Noi siamo disponibili a stare in squadra perché il Terzo polo sarebbe la grande sorpresa delle elezioni e solo con un terzo Polo forte si potrà chiedere a Draghi di rimanere a Palazzo Chigi”, ha detto Matteo Renzi parlando a Omnibus.

“Con Renzi ci siamo parlati ieri e ci riparleremo oggi.

Ma quello che voglio è chiarezza sui temi e sui comportamenti. Ho deciso di dedicare questa parte della mia vita alla politica ma non ho intenzione di giorcamri la reputazione”, ha detto il leader di Azione, Carlo Calenda a Morning News su Canale 5.
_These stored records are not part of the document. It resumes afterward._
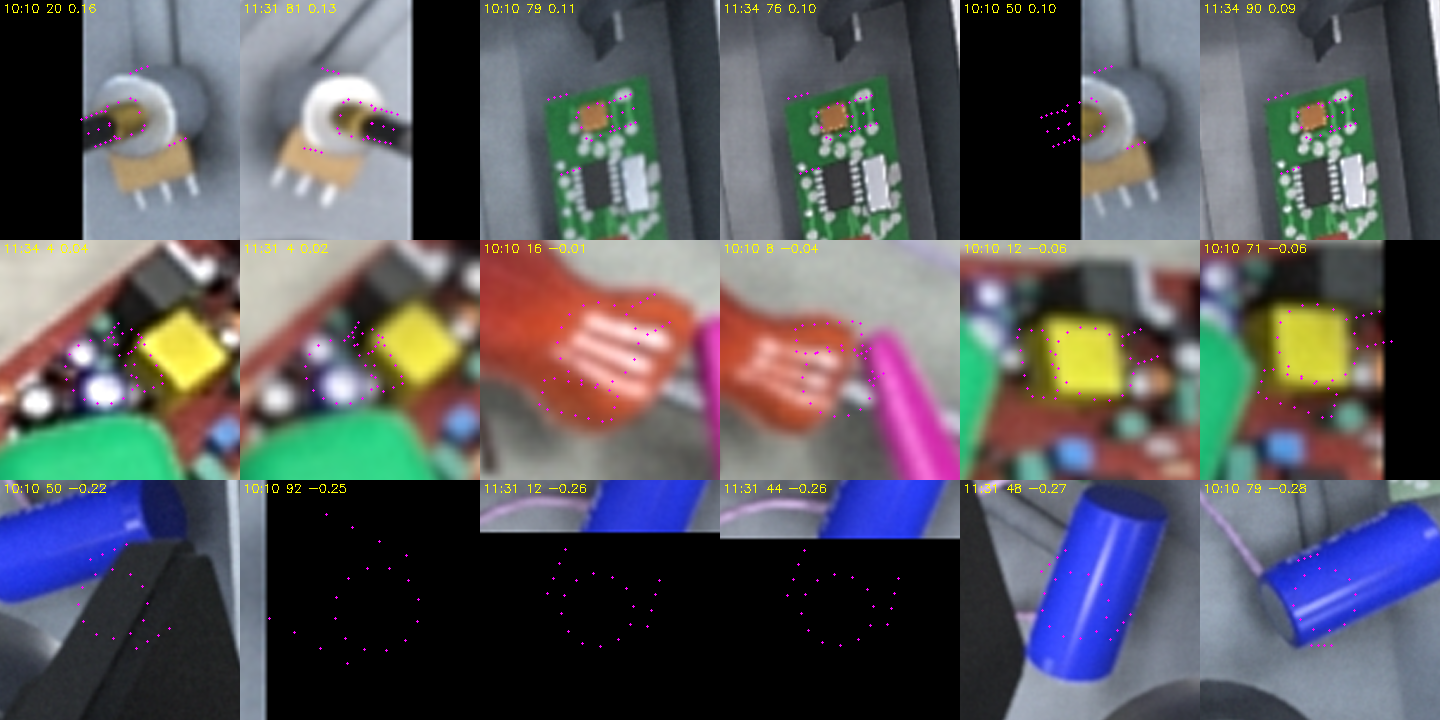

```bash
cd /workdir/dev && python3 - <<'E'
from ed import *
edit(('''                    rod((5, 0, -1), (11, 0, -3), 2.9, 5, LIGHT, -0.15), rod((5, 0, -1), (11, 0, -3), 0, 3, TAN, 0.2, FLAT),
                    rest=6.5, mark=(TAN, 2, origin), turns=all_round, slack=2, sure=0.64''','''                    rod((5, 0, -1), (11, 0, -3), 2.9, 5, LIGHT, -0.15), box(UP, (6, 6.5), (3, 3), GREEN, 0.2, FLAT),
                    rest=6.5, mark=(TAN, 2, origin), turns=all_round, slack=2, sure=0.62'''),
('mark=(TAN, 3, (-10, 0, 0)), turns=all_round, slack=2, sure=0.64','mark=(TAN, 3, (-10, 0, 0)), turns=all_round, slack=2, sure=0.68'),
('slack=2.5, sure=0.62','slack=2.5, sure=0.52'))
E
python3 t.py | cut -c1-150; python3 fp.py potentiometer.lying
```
Chiuse intanto le autocandidature del Movimento 5 stelle, si attende ora la lista ufficiale per il voto online del 16 agosto prossimo. Assenti l’ex deputato, l’ex portavoce di Conte e l’ex prima cittadina di Roma. Tanti i deputati e senatori al primo giro che hanno deciso di ritentare la corsa al Parlamento.

Dopo lo strappo di Calenda, il ministro degli esteri Luigi Di Maio potrà avere un collegio, insieme a 4 dei suoi fedelissimi. Sfuma quindi l’offerta del Pd per il “diritto di tribuna”.